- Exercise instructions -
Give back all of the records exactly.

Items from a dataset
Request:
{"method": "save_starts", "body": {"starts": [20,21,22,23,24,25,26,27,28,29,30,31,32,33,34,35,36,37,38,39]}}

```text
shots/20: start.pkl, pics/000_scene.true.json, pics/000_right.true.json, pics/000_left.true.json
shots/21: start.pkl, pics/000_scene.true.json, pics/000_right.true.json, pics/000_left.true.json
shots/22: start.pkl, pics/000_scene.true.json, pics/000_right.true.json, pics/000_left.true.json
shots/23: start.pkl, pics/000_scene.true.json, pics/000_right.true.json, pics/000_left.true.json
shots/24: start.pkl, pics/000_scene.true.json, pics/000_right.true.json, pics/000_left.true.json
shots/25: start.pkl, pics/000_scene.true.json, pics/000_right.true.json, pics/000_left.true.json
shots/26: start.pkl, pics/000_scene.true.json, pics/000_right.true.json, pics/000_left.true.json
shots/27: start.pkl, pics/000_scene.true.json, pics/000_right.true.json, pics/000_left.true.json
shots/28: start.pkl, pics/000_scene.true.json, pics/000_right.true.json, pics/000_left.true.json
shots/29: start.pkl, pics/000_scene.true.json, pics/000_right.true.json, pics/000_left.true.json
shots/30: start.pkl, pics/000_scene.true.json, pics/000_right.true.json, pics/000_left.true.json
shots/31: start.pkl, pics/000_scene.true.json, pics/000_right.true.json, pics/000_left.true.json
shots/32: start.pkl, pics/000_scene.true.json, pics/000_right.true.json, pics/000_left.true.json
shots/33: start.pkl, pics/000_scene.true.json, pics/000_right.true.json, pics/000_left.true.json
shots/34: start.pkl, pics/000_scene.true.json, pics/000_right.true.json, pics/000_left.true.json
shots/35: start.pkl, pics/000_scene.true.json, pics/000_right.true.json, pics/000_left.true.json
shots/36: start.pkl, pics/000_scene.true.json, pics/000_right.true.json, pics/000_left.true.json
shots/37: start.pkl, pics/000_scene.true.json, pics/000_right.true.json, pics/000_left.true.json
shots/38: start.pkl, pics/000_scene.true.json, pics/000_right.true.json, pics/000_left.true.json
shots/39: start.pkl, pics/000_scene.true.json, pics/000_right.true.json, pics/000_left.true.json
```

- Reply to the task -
Request:
{"method": "save_starts", "body": {"starts": [20,21,22,23,24,25,26,27,28,29,30,31,32,33,34,35,36,37,38,39]}}

```text
shots/20: start.pkl, pics/000_scene.true.json, pics/000_right.true.json, pics/000_left.true.json
shots/21: start.pkl, pics/000_scene.true.json, pics/000_right.true.json, pics/000_left.true.json
shots/22: start.pkl, pics/000_scene.true.json, pics/000_right.true.json, pics/000_left.true.json
shots/23: start.pkl, pics/000_scene.true.json, pics/000_right.true.json, pics/000_left.true.json
shots/24: start.pkl, pics/000_scene.true.json, pics/000_right.true.json, pics/000_left.true.json
shots/25: start.pkl, pics/000_scene.true.json, pics/000_right.true.json, pics/000_left.true.json
shots/26: start.pkl, pics/000_scene.true.json, pics/000_right.true.json, pics/000_left.true.json
shots/27: start.pkl, pics/000_scene.true.json, pics/000_right.true.json, pics/000_left.true.json
shots/28: start.pkl, pics/000_scene.true.json, pics/000_right.true.json, pics/000_left.true.json
shots/29: start.pkl, pics/000_scene.true.json, pics/000_right.true.json, pics/000_left.true.json
shots/30: start.pkl, pics/000_scene.true.json, pics/000_right.true.json, pics/000_left.true.json
shots/31: start.pkl, pics/000_scene.true.json, pics/000_right.true.json, pics/000_left.true.json
shots/32: start.pkl, pics/000_scene.true.json, pics/000_right.true.json, pics/000_left.true.json
shots/33: start.pkl, pics/000_scene.true.json, pics/000_right.true.json, pics/000_left.true.json
shots/34: start.pkl, pics/000_scene.true.json, pics/000_right.true.json, pics/000_left.true.json
shots/35: start.pkl, pics/000_scene.true.json, pics/000_right.true.json, pics/000_left.true.json
shots/36: start.pkl, pics/000_scene.true.json, pics/000_right.true.json, pics/000_left.true.json
shots/37: start.pkl, pics/000_scene.true.json, pics/000_right.true.json, pics/000_left.true.json
shots/38: start.pkl, pics/000_scene.true.json, pics/000_right.true.json, pics/000_left.true.json
shots/39: start.pkl, pics/000_scene.true.json, pics/000_right.true.json, pics/000_left.true.json
```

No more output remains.